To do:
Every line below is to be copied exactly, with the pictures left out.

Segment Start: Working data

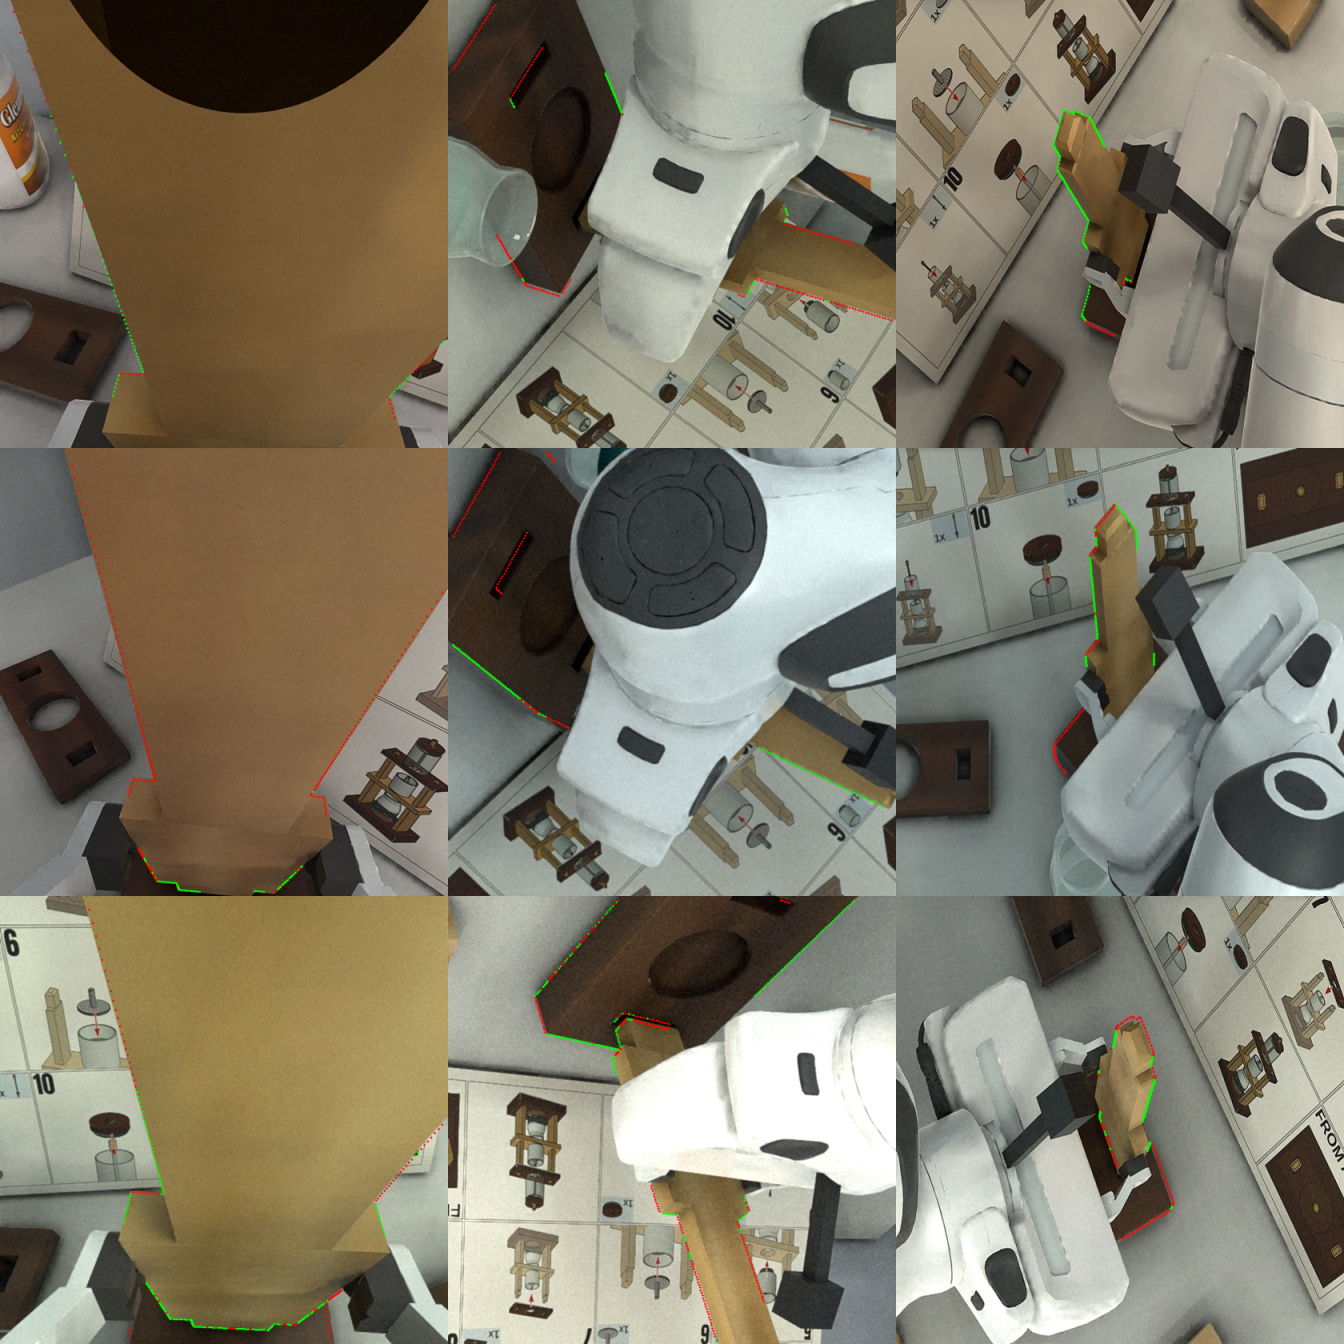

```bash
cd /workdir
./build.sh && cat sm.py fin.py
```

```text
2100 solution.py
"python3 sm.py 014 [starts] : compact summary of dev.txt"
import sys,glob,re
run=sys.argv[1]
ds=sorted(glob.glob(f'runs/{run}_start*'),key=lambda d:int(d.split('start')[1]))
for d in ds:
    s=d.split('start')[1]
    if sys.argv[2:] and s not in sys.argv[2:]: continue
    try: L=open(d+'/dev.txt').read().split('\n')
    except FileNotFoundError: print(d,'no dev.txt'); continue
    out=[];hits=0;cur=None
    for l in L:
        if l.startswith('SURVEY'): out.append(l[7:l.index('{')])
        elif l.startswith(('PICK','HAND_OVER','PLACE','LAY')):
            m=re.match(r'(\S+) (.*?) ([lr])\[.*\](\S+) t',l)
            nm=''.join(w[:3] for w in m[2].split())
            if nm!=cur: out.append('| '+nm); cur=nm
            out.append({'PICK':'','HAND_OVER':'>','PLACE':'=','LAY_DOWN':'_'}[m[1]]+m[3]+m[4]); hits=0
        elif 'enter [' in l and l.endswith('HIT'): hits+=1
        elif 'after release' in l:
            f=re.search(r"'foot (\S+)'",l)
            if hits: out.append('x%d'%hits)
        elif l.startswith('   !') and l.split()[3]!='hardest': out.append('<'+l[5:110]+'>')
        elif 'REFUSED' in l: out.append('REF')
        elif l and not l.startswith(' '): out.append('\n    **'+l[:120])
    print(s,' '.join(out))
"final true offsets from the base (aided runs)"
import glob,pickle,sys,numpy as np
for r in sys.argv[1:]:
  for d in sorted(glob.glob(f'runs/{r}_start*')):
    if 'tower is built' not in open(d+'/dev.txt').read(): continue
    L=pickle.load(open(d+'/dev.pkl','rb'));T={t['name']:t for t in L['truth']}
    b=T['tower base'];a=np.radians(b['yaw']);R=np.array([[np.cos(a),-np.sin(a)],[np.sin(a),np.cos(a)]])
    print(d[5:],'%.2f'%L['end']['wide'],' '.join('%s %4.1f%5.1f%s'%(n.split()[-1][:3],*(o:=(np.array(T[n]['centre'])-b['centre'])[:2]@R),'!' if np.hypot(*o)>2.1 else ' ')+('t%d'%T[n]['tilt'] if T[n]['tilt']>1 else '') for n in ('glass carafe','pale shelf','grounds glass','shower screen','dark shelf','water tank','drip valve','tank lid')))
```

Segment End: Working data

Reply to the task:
```bash
cd /workdir
./build.sh && cat sm.py fin.py
```

```text
2100 solution.py
"python3 sm.py 014 [starts] : compact summary of dev.txt"
import sys,glob,re
run=sys.argv[1]
ds=sorted(glob.glob(f'runs/{run}_start*'),key=lambda d:int(d.split('start')[1]))
for d in ds:
    s=d.split('start')[1]
    if sys.argv[2:] and s not in sys.argv[2:]: continue
    try: L=open(d+'/dev.txt').read().split('\n')
    except FileNotFoundError: print(d,'no dev.txt'); continue
    out=[];hits=0;cur=None
    for l in L:
        if l.startswith('SURVEY'): out.append(l[7:l.index('{')])
        elif l.startswith(('PICK','HAND_OVER','PLACE','LAY')):
            m=re.match(r'(\S+) (.*?) ([lr])\[.*\](\S+) t',l)
            nm=''.join(w[:3] for w in m[2].split())
            if nm!=cur: out.append('| '+nm); cur=nm
            out.append({'PICK':'','HAND_OVER':'>','PLACE':'=','LAY_DOWN':'_'}[m[1]]+m[3]+m[4]); hits=0
        elif 'enter [' in l and l.endswith('HIT'): hits+=1
        elif 'after release' in l:
            f=re.search(r"'foot (\S+)'",l)
            if hits: out.append('x%d'%hits)
        elif l.startswith('   !') and l.split()[3]!='hardest': out.append('<'+l[5:110]+'>')
        elif 'REFUSED' in l: out.append('REF')
        elif l and not l.startswith(' '): out.append('\n    **'+l[:120])
    print(s,' '.join(out))
"final true offsets from the base (aided runs)"
import glob,pickle,sys,numpy as np
for r in sys.argv[1:]:
  for d in sorted(glob.glob(f'runs/{r}_start*')):
    if 'tower is built' not in open(d+'/dev.txt').read(): continue
    L=pickle.load(open(d+'/dev.pkl','rb'));T={t['name']:t for t in L['truth']}
    b=T['tower base'];a=np.radians(b['yaw']);R=np.array([[np.cos(a),-np.sin(a)],[np.sin(a),np.cos(a)]])
    print(d[5:],'%.2f'%L['end']['wide'],' '.join('%s %4.1f%5.1f%s'%(n.split()[-1][:3],*(o:=(np.array(T[n]['centre'])-b['centre'])[:2]@R),'!' if np.hypot(*o)>2.1 else ' ')+('t%d'%T[n]['tilt'] if T[n]['tilt']>1 else '') for n in ('glass carafe','pale shelf','grounds glass','shower screen','dark shelf','water tank','drip valve','tank lid')))
```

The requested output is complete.